Is it usual to pay for MOT retests at the same garage the original one was done?
Depends how long the gap is. My usual places do free retests if it's within a week or so. -- Krusty www.MuddyStuff.co.uk Off-Road Classifieds '02 MV Senna '03 Tiger 955i '96 Tiger '79 Fantic Hiro 250
Was taken back within 5 days, but retest was not done for possibly another 16 days, because of wrong parts ordered. I paid for the MOT when I first collected the bike and now I've just seen it charged for again on the invoice I paid for yesterday (I realy should read what I am paying for at the time). It only failed on a binding rear brake, which they fixed, they also did a 40k service, total cost £378.
Not really. The exemption still only applies to certain items: "...If the vehicle is brought back to the same Testing Station by the end of the next working day for one or more of the following items only, a partial re-examination is again required and this re-examination is also free: Bonnet, boot lid, brake pedal anti-slip, direction indicators, doors, dropsides, fuel filler cap, hazard warning, horn, lamps, loading door, mirrors, rear reflectors, registration plates, seatbelts (but not anchorages), seats, sharp edges or projections, steering wheel, tailboard, tailgate, vehicle identification number (VIN), windscreen and glass, windscreen wipers/washers, wheels* and tyres*..." So if it's for welding, suspension, brakes, emissions, exhausts then it will be re-charged. Same as it always was.
An MOT failure because of a brake fault requires a full re-test of EVERYTHING and it's not free. You weren't ripped off or double charged, you were simply charged for the work done. (The work being another MOT test) -- Beav VN 750 Zed 1000 OMF# 19
You need to read the article, particularly: "If a vehicle does not qualify for a partial re-examination as listed above, a full re-examination is required and a full fee may be charged." So, if it fails on a brake fault and you take it off the premises a full fee may be charged. This hasn't changed from the previous arrangements.
Yes, left it on, no problem. They where impressed and asked where I got it from.

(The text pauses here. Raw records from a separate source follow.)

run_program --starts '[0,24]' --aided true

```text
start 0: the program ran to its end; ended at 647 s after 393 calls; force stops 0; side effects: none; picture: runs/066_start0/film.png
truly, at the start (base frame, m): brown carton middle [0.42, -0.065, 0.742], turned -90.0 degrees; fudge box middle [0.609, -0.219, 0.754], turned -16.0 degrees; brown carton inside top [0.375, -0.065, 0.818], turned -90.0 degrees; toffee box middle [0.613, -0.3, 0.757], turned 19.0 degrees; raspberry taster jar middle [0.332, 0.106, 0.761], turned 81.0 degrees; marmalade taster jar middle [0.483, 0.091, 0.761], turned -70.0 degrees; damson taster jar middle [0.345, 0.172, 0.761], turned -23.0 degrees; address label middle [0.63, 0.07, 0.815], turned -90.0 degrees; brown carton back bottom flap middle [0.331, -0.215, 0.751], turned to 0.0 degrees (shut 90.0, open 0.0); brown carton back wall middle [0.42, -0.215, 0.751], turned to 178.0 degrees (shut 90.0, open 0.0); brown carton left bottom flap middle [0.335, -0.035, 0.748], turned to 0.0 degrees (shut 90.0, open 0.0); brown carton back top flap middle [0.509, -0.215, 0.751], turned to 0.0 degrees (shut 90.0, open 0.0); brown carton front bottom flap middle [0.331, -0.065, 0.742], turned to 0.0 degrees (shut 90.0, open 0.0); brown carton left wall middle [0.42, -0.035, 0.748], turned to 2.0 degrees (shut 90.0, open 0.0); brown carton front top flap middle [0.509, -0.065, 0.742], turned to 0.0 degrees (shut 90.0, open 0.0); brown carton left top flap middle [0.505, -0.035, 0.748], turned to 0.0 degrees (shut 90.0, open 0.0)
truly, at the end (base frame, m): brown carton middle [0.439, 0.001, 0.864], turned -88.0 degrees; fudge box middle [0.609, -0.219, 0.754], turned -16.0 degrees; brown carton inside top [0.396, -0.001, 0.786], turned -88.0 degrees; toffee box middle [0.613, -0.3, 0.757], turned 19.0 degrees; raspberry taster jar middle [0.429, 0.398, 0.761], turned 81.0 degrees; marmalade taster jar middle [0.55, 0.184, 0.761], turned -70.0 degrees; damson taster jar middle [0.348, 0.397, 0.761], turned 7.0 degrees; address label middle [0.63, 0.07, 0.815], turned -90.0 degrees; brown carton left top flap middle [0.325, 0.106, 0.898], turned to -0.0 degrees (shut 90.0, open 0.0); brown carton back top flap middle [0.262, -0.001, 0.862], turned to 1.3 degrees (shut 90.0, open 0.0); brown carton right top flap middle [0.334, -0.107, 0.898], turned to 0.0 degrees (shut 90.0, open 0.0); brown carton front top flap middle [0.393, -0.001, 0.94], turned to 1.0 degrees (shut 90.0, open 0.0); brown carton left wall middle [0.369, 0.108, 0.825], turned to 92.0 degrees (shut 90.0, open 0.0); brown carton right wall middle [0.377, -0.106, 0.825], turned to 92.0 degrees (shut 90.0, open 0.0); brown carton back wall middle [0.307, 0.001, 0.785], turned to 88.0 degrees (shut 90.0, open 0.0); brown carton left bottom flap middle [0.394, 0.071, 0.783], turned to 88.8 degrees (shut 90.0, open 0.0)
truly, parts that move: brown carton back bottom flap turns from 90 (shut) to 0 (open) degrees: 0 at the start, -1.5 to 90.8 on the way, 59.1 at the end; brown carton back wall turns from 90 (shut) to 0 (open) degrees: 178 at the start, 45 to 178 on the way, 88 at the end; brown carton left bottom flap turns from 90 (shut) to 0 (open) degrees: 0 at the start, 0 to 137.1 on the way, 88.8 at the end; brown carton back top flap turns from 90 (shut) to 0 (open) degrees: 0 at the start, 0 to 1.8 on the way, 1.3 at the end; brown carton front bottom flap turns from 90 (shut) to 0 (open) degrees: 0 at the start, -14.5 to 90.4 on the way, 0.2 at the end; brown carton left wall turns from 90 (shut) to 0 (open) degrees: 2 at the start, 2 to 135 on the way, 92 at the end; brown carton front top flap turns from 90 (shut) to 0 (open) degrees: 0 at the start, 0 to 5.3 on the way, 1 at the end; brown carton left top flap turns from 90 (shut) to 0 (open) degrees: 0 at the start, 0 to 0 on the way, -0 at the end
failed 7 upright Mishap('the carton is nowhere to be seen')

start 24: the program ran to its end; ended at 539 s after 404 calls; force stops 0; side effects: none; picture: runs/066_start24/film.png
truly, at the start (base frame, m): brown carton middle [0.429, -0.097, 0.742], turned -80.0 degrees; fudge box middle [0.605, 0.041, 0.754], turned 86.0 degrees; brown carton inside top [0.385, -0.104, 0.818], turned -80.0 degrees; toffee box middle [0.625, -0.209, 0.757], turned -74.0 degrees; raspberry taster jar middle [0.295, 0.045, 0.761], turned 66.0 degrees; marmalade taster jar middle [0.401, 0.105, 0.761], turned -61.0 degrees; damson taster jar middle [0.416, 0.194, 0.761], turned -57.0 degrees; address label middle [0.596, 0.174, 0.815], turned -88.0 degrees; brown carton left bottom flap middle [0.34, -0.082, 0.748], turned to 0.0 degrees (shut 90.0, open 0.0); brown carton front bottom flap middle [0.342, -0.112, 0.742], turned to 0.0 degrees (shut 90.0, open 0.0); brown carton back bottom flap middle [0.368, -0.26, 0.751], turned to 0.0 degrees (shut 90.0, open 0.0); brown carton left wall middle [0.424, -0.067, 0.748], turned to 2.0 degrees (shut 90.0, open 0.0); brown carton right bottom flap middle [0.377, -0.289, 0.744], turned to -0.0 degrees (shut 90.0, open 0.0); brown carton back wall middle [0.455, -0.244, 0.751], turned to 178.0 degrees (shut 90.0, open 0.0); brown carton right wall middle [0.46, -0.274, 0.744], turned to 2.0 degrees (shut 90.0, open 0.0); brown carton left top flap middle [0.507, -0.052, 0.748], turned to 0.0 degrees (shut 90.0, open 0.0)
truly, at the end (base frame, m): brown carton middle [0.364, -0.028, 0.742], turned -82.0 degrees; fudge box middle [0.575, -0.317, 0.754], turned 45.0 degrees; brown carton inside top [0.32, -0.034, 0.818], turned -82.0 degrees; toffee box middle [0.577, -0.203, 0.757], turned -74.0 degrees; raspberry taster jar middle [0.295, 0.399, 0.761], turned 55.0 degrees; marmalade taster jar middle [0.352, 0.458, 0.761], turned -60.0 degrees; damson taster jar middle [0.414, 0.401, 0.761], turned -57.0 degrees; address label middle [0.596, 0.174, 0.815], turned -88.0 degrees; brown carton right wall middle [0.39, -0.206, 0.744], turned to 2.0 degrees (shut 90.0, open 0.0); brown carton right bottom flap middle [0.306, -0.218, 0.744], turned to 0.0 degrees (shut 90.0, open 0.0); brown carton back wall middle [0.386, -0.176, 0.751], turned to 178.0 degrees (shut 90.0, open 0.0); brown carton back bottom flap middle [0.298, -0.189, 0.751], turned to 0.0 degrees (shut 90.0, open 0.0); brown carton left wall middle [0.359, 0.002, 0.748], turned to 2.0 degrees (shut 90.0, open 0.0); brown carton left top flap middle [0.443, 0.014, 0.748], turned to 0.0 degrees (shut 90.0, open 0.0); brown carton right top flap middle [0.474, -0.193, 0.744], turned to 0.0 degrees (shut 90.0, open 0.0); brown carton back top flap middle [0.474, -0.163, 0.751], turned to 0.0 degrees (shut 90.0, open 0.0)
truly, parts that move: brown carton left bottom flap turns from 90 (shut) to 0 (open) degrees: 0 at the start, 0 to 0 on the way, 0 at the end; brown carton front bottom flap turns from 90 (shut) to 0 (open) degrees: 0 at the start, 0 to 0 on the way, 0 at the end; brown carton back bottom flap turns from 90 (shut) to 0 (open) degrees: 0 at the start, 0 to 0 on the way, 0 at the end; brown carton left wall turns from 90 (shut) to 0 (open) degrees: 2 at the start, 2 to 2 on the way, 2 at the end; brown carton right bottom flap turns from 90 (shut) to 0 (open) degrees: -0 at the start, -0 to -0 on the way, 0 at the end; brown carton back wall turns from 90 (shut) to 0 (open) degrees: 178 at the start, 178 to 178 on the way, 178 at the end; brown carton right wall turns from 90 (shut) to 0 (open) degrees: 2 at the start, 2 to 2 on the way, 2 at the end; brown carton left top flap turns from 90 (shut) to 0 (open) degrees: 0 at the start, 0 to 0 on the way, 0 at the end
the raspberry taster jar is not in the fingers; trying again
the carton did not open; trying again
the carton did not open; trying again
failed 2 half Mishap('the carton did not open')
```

I'll be taking the nose off this weekend and fitting the main beam HID and a nautilus horn well as . On the subject of lights, I see Osram have the night breaker 90% brighter halogens (road legal) as an answer to the Philips X-Treme 80% brighter and on ebay they are about half the price.
Good to know, thanks. Just fitted one H4 on the ST1100 last night. Very impressed I am. I tried some fancy Philips bulbs in a cage once. I didn't notice any appreciable increase in the light, and they both blew within a couple of months ISTR.
Using the patented Mavis Beacon "Hunt&Peck" Technique, Drew.H I've said this before, but the fitting of overly-bright (and usually badly-aimed) headlights is purely fucking antisocial and dangerous.
Using the patented Mavis Beacon "Hunt&Peck" Technique, Hog The case for the prosecution rests, m'lud.
TBF a lot of people do flash the Porker at night (feed lines R Us), next service I shall get them angled down a little over stock, but you just cannot knock being on the right side of them. My Bandit with the twin Cibies and Osram Silverstars is almost as good, people flash that as well. Jumping on the ST4S which has good lights by bike standards is shit by comparison and 10mph slower at night.